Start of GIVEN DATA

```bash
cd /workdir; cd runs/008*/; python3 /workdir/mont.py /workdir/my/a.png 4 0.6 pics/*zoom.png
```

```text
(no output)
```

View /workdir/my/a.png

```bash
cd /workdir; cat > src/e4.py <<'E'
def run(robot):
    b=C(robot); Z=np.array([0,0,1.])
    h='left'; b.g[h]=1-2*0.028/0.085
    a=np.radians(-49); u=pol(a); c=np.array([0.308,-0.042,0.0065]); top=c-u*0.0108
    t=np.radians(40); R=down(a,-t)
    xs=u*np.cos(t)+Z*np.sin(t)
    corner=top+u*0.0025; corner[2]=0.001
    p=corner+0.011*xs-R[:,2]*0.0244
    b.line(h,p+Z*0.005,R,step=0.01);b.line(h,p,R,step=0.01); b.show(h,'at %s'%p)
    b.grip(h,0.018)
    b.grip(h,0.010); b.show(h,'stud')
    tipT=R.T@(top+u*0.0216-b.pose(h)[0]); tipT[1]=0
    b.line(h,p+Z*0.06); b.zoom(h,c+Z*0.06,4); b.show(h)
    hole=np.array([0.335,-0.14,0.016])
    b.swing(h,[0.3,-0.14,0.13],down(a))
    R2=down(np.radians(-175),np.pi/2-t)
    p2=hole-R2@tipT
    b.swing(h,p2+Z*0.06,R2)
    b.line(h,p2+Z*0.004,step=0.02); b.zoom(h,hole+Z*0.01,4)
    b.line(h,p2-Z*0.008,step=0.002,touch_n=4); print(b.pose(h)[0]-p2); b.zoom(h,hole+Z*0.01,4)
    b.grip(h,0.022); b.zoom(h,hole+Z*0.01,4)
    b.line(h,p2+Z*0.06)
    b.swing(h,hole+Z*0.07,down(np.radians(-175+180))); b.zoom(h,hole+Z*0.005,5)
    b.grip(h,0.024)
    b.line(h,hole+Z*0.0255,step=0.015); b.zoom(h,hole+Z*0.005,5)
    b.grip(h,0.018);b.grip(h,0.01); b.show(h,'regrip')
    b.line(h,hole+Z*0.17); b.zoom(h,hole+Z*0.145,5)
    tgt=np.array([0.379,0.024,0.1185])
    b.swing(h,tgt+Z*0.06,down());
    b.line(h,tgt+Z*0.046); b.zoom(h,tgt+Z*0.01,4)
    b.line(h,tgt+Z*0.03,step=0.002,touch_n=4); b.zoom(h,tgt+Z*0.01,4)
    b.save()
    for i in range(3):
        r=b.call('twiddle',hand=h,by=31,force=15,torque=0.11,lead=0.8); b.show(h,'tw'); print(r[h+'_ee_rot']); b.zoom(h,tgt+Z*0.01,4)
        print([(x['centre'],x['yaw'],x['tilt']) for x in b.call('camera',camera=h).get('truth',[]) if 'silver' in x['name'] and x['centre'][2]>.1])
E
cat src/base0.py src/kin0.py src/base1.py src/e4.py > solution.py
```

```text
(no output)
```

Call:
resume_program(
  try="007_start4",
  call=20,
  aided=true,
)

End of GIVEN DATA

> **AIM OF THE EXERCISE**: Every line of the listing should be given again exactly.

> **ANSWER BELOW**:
```bash
cd /workdir; cd runs/008*/; python3 /workdir/mont.py /workdir/my/a.png 4 0.6 pics/*zoom.png
```

```text
(no output)
```

View /workdir/my/a.png

```bash
cd /workdir; cat > src/e4.py <<'E'
def run(robot):
    b=C(robot); Z=np.array([0,0,1.])
    h='left'; b.g[h]=1-2*0.028/0.085
    a=np.radians(-49); u=pol(a); c=np.array([0.308,-0.042,0.0065]); top=c-u*0.0108
    t=np.radians(40); R=down(a,-t)
    xs=u*np.cos(t)+Z*np.sin(t)
    corner=top+u*0.0025; corner[2]=0.001
    p=corner+0.011*xs-R[:,2]*0.0244
    b.line(h,p+Z*0.005,R,step=0.01);b.line(h,p,R,step=0.01); b.show(h,'at %s'%p)
    b.grip(h,0.018)
    b.grip(h,0.010); b.show(h,'stud')
    tipT=R.T@(top+u*0.0216-b.pose(h)[0]); tipT[1]=0
    b.line(h,p+Z*0.06); b.zoom(h,c+Z*0.06,4); b.show(h)
    hole=np.array([0.335,-0.14,0.016])
    b.swing(h,[0.3,-0.14,0.13],down(a))
    R2=down(np.radians(-175),np.pi/2-t)
    p2=hole-R2@tipT
    b.swing(h,p2+Z*0.06,R2)
    b.line(h,p2+Z*0.004,step=0.02); b.zoom(h,hole+Z*0.01,4)
    b.line(h,p2-Z*0.008,step=0.002,touch_n=4); print(b.pose(h)[0]-p2); b.zoom(h,hole+Z*0.01,4)
    b.grip(h,0.022); b.zoom(h,hole+Z*0.01,4)
    b.line(h,p2+Z*0.06)
    b.swing(h,hole+Z*0.07,down(np.radians(-175+180))); b.zoom(h,hole+Z*0.005,5)
    b.grip(h,0.024)
    b.line(h,hole+Z*0.0255,step=0.015); b.zoom(h,hole+Z*0.005,5)
    b.grip(h,0.018);b.grip(h,0.01); b.show(h,'regrip')
    b.line(h,hole+Z*0.17); b.zoom(h,hole+Z*0.145,5)
    tgt=np.array([0.379,0.024,0.1185])
    b.swing(h,tgt+Z*0.06,down());
    b.line(h,tgt+Z*0.046); b.zoom(h,tgt+Z*0.01,4)
    b.line(h,tgt+Z*0.03,step=0.002,touch_n=4); b.zoom(h,tgt+Z*0.01,4)
    b.save()
    for i in range(3):
        r=b.call('twiddle',hand=h,by=31,force=15,torque=0.11,lead=0.8); b.show(h,'tw'); print(r[h+'_ee_rot']); b.zoom(h,tgt+Z*0.01,4)
        print([(x['centre'],x['yaw'],x['tilt']) for x in b.call('camera',camera=h).get('truth',[]) if 'silver' in x['name'] and x['centre'][2]>.1])
E
cat src/base0.py src/kin0.py src/base1.py src/e4.py > solution.py
```

```text
(no output)
```

Call:
resume_program(
  try="007_start4",
  call=20,
  aided=true,
)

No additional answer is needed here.